The Investment Property Tax benefit many people don’t receive.

Moreton Investor, Property Management, Investment properties, Real estate Moreton, Mortgage Broker Moreton, Moreton property market, Moreton property prices, rental properties, Tax Benefit, Tax Benefits, Investment property tax benefit

One of the big mistakes that we see with Property Investors is people not utilising the full range of investment property tax benefits.

The Taxation Variation Authority is a massively under-utilised strategy. Sometimes the expenses associated with holding a rental property (eg Interest, repairs, insurances, rates, depreciation etc) are greater than the rental income received from the property. This scenario generates a tax loss and is called negative gearing.

When you incur a negative gearing loss you are entitled to apply to have your PAYG instalments reduced, so the amount of tax collected from your pay-packet is reduced.  Effectively this means that your out-of-pocket costs of holding the property are reduced.  It is a bit like having another tenant paying you each pay day.

The big mistake many investors make is that they do not collect this payment until the end of the year when they come to do their tax.  The tax refund cheque they get back is nice but for 12 months of the year they have been denying themselves of this money.  It is a bit like allowing your tenant to pay the rent on the property in one payment at the end of the year.  You just would not do it, so why allow the tax man to get away with it.

The other opportunity that people in this situation miss, is one when if they were receiving that tax refund on a regular basis, they may be in a position to purchase another property investment.  Allowing them to grow their wealth at a faster rate.

So how do you take advantage of these rules.

  • firstly calculating your projected annual assessable income from all sources, wages, interest, dividends, rental property rent etc, and
  • calculating your projected annual allowable deductions for work related expenses, interest and dividend expenses, rental property expenses including borrowing costs and depreciation claims and any other allowable deduction, and
  • reporting the above to the Australian Taxation Office.

It is very important that the calculation of the projected taxable income reduction be accurate, otherwise the Australian Taxation Office will penalise the taxpayer for lodging an incorrect variation. Similarly, it is very important that the Australian Taxation Office be advised of any change of taxpayer income or expenses which may have occurred after lodging the Application for Variation of PAYG Withholding so that penalties do not apply. It is for these reasons that we recommend you speak with your accountant to assist in the preparation of the Application for Variation of PAYG Withholding and to take a conservative approach to the calculations.

This process is required to be done each year and can be a little slow as the ATO will often take up to 28 days to process your application.  The first time that you complete the form, arrange to have it completed as early in the year as possible.  In the following years it is prudent to start the process around late May so that the variation can be effective from the start of the financial year.

The ATO will advise your employer how much tax to take out of your salary and therefore creating the benefit.  If you change employers you will be required to apply again, so keep this in mind.
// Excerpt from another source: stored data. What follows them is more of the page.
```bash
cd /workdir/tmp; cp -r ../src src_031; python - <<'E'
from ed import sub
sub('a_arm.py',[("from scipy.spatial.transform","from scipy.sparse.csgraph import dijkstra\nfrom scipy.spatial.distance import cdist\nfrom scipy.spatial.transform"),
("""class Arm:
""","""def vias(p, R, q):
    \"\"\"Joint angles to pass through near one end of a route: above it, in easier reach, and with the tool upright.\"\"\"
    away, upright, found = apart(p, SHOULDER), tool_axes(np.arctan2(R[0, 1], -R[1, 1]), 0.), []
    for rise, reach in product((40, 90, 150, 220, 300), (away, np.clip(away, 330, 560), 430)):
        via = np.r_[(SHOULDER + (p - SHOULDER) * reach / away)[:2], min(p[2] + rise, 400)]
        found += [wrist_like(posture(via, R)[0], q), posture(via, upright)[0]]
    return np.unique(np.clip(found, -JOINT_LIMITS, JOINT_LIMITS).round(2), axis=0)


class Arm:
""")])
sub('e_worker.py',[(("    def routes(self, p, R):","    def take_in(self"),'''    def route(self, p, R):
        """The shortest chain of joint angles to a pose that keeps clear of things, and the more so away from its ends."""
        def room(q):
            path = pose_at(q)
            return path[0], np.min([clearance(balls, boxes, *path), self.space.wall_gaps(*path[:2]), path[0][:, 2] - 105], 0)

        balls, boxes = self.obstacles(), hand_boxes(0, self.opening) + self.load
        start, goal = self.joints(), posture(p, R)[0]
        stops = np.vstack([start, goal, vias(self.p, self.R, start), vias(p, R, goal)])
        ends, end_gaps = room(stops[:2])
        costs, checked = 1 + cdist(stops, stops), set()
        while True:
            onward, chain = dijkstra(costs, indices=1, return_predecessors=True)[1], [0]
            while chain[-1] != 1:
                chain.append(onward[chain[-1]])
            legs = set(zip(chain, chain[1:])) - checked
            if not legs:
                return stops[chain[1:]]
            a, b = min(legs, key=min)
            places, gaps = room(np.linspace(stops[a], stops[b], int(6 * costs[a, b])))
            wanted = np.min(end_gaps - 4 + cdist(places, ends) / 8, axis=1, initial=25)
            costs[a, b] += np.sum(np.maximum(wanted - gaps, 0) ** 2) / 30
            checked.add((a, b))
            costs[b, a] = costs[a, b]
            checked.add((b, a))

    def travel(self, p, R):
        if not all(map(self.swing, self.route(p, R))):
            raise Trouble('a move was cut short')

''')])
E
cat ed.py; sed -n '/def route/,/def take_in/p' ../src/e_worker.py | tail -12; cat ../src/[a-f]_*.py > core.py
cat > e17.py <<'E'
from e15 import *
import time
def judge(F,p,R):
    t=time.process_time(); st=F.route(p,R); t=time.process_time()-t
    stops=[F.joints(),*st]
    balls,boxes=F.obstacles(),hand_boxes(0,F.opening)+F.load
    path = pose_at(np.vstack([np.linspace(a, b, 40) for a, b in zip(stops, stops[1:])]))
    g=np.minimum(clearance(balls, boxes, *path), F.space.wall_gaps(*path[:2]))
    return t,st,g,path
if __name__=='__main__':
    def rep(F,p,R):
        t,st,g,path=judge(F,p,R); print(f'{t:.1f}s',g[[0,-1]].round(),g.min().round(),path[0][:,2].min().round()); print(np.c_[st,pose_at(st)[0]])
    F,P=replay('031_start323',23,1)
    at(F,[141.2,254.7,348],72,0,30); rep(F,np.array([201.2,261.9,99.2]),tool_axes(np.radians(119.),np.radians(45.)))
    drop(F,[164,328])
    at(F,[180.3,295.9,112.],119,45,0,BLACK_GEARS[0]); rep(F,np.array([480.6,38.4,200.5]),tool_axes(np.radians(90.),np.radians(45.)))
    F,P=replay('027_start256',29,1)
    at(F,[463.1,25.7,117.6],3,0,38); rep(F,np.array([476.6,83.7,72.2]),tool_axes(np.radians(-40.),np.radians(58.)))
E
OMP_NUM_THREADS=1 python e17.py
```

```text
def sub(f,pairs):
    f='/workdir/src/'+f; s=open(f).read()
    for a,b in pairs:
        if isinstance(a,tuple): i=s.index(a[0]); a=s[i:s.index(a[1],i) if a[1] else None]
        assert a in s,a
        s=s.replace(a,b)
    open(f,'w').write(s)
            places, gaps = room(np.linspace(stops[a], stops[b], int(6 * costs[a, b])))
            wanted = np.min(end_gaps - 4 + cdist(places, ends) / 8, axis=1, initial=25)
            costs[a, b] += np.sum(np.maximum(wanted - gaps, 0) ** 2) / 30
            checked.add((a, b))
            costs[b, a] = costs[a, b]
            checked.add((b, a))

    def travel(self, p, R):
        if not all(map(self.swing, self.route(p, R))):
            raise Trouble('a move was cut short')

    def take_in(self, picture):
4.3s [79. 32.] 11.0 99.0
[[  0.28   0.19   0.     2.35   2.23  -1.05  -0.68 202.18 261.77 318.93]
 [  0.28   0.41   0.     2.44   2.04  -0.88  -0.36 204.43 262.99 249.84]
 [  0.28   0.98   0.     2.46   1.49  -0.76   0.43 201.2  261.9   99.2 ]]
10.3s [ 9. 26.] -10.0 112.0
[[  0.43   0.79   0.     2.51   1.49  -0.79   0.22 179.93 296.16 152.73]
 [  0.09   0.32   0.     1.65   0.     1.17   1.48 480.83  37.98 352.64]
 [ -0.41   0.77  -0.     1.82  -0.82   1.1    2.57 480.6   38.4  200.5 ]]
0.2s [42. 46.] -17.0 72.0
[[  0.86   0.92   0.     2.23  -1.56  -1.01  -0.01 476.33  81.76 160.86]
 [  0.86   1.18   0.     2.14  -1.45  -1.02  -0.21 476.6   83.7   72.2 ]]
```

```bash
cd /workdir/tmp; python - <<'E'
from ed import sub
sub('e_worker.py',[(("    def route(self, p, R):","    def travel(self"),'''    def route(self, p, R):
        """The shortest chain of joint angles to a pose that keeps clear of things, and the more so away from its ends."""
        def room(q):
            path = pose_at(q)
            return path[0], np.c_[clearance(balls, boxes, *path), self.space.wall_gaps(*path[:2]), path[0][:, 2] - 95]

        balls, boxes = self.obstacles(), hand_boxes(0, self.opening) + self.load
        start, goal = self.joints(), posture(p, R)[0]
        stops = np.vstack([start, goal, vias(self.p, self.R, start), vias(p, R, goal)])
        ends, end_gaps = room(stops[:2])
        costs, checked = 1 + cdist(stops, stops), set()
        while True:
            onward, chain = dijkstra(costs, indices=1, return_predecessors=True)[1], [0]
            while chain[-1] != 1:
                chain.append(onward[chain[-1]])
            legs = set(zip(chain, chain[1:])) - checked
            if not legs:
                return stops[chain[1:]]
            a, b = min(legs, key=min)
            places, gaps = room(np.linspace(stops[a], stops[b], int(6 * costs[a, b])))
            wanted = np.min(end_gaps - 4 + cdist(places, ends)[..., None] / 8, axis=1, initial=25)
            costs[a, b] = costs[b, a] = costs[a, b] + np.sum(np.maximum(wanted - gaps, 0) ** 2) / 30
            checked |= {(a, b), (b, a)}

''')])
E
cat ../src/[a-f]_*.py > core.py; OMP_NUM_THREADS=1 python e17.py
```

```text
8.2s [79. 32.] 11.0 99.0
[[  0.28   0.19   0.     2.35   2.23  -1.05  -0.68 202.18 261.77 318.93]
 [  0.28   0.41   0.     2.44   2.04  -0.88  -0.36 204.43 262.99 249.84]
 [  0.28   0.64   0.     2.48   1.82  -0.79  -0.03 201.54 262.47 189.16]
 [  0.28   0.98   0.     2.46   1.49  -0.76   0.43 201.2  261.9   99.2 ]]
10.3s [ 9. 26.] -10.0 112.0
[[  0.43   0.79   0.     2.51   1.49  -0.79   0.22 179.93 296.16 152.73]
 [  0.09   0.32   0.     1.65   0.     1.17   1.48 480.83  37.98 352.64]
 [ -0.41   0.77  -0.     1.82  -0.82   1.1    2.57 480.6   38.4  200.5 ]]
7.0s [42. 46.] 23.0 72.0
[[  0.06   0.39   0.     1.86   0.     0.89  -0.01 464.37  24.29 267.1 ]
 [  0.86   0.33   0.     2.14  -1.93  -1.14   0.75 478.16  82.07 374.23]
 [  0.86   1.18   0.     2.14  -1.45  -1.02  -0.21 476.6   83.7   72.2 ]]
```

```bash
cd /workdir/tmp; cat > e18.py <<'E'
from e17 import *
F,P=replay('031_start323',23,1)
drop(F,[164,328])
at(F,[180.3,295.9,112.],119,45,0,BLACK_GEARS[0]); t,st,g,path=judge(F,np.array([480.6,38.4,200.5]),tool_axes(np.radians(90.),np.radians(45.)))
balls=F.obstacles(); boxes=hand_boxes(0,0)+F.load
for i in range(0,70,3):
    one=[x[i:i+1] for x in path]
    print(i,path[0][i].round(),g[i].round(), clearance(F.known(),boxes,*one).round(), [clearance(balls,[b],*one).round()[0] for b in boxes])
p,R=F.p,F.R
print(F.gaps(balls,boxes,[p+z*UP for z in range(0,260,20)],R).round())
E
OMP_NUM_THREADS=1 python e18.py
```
So the Taxation Variation Authority can be used to ease your cash flow burdens during the financial year, very important for property investors.  The tax variation varies the amount of tax withheld from your wages by way of estimating your total end of financial year tax position in advance.  Therefore, rather than getting a lump sum refund at the end of the year you receive it evenly throughout the financial year.

This is just one of the Investment Property tax benefits that wise property investors take advantage of and part of the Success In Property strategy for our clients.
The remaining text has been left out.